La cour administrative d’appel de Versailles a rendu, le 3 avril 2025, une décision précisant l’étendue des garanties procédurales dues au contribuable. Un administré exerçant une activité de vente en ligne a fait l’objet de rectifications fiscales après la découverte d’un établissement stable occulte. Le tribunal administratif de Cergy-Pontoise a d’abord déchargé le requérant des impositions supplémentaires au motif d’une irrégularité affectant la procédure de redressement. Le ministre de l’Économie a alors interjeté appel afin de contester le bénéfice des garanties de la charte lors d’un simple contrôle sur pièces. Le litige invite à s’interroger sur l’invocabilité du recours hiérarchique pour les procédures d’imposition ne constituant pas des vérifications de comptabilité au sens strict. La cour censure le jugement de première instance en relevant d’office l’inopérance du moyen tiré de la méconnaissance des droits du contribuable vérifié. Les magistrats d’appel rejettent ensuite les prétentions du contribuable en confirmant le bien-fondé des rappels d’impôts fondés sur des revenus réputés distribués.
I. L’inapplicabilité des garanties de la vérification approfondie au contrôle sur pièces
A. L’inopérance du moyen tiré de la méconnaissance de la charte du contribuable
La cour rappelle que les dispositions de la charte des droits et obligations du contribuable vérifié sont opposables à l’administration fiscale.

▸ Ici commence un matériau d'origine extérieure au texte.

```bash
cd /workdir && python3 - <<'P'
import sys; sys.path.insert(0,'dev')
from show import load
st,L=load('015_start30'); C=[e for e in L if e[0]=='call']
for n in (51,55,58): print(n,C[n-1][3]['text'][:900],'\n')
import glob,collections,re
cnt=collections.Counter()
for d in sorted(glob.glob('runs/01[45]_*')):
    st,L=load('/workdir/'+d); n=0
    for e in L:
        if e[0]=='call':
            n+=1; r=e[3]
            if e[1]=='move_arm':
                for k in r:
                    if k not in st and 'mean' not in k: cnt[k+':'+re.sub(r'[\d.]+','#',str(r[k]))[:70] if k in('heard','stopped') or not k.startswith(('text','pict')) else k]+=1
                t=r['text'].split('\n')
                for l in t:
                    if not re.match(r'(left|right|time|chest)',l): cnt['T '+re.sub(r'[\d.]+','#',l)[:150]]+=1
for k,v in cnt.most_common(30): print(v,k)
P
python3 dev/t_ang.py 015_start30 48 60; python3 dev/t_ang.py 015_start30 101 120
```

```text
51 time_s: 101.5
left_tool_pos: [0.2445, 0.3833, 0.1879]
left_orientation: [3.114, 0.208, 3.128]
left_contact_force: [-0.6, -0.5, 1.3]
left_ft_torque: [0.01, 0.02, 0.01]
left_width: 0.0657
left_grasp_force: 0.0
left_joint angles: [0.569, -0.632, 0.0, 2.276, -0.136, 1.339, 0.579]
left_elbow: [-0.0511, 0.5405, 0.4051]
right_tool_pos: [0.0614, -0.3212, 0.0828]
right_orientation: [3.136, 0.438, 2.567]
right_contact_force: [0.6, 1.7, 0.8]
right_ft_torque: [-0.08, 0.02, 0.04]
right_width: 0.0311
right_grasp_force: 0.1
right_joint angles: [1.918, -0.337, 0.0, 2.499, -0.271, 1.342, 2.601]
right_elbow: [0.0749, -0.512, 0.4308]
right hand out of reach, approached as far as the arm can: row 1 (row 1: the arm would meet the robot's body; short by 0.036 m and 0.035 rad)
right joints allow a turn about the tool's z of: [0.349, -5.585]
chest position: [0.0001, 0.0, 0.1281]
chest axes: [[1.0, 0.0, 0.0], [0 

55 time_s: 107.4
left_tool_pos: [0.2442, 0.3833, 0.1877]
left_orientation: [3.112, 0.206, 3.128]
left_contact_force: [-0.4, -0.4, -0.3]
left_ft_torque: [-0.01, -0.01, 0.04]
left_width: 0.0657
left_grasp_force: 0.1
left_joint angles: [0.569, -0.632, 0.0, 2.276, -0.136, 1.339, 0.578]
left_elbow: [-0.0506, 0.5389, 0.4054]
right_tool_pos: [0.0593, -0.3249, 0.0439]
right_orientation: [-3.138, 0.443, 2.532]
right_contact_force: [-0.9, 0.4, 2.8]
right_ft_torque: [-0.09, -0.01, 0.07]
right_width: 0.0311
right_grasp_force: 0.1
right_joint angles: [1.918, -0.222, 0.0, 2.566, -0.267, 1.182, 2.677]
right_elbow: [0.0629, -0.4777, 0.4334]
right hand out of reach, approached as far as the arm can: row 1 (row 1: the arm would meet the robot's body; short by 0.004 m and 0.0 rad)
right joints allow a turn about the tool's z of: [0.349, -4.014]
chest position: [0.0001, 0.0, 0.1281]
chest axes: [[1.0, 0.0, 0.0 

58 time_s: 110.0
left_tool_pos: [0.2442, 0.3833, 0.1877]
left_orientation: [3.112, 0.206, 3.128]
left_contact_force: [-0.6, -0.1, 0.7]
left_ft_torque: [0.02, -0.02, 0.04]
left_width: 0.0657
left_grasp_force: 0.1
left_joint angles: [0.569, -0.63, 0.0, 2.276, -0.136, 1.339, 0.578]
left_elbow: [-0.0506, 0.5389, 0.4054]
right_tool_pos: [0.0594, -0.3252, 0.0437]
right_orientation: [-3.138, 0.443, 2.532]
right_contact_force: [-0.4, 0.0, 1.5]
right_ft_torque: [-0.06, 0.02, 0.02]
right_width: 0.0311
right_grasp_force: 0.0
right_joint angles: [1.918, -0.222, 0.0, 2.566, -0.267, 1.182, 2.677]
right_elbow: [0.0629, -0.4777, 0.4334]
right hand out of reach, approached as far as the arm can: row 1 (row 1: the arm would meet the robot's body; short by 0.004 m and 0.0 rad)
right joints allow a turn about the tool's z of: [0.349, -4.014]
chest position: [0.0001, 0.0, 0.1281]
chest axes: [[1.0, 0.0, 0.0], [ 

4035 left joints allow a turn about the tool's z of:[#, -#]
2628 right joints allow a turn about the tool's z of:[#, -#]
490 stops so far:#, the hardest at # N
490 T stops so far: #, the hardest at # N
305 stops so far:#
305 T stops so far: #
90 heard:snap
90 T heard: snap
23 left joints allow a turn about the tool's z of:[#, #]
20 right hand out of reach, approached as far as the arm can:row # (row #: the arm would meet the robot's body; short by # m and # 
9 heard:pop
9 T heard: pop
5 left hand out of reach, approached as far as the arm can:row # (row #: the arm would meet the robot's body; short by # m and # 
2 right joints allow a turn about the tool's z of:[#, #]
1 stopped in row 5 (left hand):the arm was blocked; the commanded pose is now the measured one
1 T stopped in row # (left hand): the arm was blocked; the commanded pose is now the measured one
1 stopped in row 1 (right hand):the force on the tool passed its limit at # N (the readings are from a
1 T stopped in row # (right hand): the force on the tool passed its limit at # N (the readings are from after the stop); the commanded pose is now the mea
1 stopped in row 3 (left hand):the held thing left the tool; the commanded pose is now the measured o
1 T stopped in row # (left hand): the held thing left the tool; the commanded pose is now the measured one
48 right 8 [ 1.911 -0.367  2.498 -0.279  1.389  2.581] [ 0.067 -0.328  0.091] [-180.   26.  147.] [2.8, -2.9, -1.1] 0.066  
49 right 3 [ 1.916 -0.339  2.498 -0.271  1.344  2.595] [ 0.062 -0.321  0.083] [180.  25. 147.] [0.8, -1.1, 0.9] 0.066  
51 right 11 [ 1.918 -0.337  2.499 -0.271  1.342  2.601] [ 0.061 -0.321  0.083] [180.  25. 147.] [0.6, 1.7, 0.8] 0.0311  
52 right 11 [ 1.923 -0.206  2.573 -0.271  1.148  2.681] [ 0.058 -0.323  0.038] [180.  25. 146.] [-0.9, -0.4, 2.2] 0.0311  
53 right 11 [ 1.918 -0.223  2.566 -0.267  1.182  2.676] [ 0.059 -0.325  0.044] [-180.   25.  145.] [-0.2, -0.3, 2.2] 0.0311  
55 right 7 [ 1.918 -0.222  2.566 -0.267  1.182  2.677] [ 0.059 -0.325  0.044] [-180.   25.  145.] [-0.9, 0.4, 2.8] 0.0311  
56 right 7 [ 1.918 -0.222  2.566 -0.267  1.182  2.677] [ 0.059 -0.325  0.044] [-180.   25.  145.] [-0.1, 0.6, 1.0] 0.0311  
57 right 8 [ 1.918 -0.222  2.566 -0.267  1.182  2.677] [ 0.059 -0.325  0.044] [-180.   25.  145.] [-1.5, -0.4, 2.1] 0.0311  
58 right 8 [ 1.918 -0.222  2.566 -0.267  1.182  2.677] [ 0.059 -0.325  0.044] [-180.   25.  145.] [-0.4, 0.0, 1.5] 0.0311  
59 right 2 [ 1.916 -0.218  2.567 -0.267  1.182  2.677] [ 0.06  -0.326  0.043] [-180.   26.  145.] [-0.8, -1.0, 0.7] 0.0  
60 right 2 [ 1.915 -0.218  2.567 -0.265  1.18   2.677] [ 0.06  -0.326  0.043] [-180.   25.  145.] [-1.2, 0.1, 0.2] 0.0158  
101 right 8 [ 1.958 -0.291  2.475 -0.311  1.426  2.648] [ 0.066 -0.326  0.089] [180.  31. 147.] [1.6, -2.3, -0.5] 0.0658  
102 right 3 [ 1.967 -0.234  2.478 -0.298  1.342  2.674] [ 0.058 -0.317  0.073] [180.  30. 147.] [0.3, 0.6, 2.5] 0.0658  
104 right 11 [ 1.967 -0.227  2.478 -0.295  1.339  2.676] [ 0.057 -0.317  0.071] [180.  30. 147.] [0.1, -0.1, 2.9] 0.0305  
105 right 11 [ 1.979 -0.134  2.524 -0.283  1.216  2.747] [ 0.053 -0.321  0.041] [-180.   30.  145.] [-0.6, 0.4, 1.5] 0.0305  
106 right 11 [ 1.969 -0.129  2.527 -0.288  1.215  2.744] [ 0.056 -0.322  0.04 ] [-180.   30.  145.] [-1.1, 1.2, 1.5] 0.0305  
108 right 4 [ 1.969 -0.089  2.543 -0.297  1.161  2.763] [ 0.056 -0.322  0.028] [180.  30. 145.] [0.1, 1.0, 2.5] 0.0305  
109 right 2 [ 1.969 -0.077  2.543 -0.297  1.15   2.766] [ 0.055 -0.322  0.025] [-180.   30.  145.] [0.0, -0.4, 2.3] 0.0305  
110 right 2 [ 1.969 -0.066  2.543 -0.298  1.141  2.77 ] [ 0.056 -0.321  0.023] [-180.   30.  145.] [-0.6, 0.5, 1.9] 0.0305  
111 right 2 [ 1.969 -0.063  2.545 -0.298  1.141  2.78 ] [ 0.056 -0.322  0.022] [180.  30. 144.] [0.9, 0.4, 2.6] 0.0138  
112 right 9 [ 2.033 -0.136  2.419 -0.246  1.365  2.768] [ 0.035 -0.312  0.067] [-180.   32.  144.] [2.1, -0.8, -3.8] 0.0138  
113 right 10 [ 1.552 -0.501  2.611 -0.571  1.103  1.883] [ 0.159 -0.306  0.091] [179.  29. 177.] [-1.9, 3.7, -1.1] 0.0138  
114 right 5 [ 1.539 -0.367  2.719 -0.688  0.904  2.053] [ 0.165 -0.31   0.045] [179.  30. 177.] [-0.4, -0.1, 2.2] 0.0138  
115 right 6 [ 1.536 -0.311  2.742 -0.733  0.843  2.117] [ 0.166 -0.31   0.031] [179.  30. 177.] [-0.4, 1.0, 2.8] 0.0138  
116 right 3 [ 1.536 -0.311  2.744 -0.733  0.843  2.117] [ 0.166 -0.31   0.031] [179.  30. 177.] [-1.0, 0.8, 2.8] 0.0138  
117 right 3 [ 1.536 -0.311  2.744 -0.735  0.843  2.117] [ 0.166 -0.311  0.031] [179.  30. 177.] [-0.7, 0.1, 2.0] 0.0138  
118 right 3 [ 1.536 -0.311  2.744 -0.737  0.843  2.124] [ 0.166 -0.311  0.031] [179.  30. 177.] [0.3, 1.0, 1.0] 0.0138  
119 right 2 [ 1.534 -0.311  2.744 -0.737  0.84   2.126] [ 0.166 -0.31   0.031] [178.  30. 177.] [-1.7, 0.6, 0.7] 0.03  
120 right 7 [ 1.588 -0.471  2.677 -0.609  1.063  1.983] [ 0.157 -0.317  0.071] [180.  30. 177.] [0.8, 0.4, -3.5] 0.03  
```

Cette opposabilité demeure toutefois strictement cantonnée aux procédures de vérification de comptabilité et d’examen contradictoire de la situation fiscale personnelle des administrés. Les juges soulignent que la garantie tenant à la saisine du supérieur hiérarchique « ne peut être invoquée que dans le cadre d’un litige consécutif » à ces procédures. Or, l’imposition en litige résultait en l’espèce d’un simple contrôle sur pièces du dossier fiscal mené par le service vérificateur compétent. Le tribunal administratif ne pouvait donc pas valablement fonder sa décision de décharge sur la méconnaissance d’une garantie substantielle totalement étrangère à la procédure suivie.
B. L’absence de désaccord persistant interdisant le recours aux garanties hiérarchiques
Le droit de solliciter l’interlocuteur départemental suppose l’existence de « divergences importantes » subsistant entre le vérificateur et le contribuable à l’issue de leurs échanges. En l’espèce, le requérant s’est abstenu de présenter des observations à la proposition de rectification relative à l’année faisant l’objet du litige. La cour considère que ce silence vaut acceptation tacite des rectifications, empêchant ainsi la naissance d’un désaccord technique avec le service des impôts. Faute de contestation initiale dans le délai imparti, la garantie offerte par la charte « ne pouvait trouver à s’appliquer » faute d’objet pour le contribuable. L’administration n’était donc pas tenue de donner suite à une demande de saisine de la commission départementale formulée tardivement par le contribuable.
II. La validation du bien-fondé des impositions et de la méthode de reconstitution
A. La qualification régulière des bénéfices comme revenus distribués
L’administration peut procéder à une substitution de base légale devant le juge afin de justifier le bien-fondé d’une imposition initialement mal qualifiée. La cour valide l’application de l’article 109 du code général des impôts concernant les bénéfices d’une société étrangère exerçant une activité occulte. Ces sommes, n’ayant été ni mises en réserve ni incorporées au capital social, « pouvaient être regardées comme distribuées » au bénéficiaire économique effectif. Les magistrats précisent que l’imputation de bénéfices à un établissement stable en France peut révéler l’existence de revenus distribués au sens de la loi. Cette qualification juridique permet d’imposer les sommes entre les mains du dirigeant dès lors que l’activité n’était pas retracée dans une comptabilité régulière.
B. L’échec de la preuve du caractère exagéré de la méthode de reconstitution
Le contribuable qui a tacitement accepté les rectifications supporte la charge de prouver le caractère exagéré des impositions dont il sollicite la décharge. La cour observe que l’administration a dû reconstituer les recettes en s’appuyant sur les données d’un intermédiaire financier faute de comptabilité probante. L’intéressé s’est borné à soutenir que la méthode était viciée sans proposer d’évaluation alternative ou d’éléments de preuve de nature à la contredire. Les juges estiment que le requérant « ne conteste pas utilement la méthode retenue » en invoquant seulement des critiques générales sur les taux de charges. Le ministre est par conséquent fondé à demander le rétablissement des impositions initiales et l’annulation du jugement de première instance en sa partie contestée.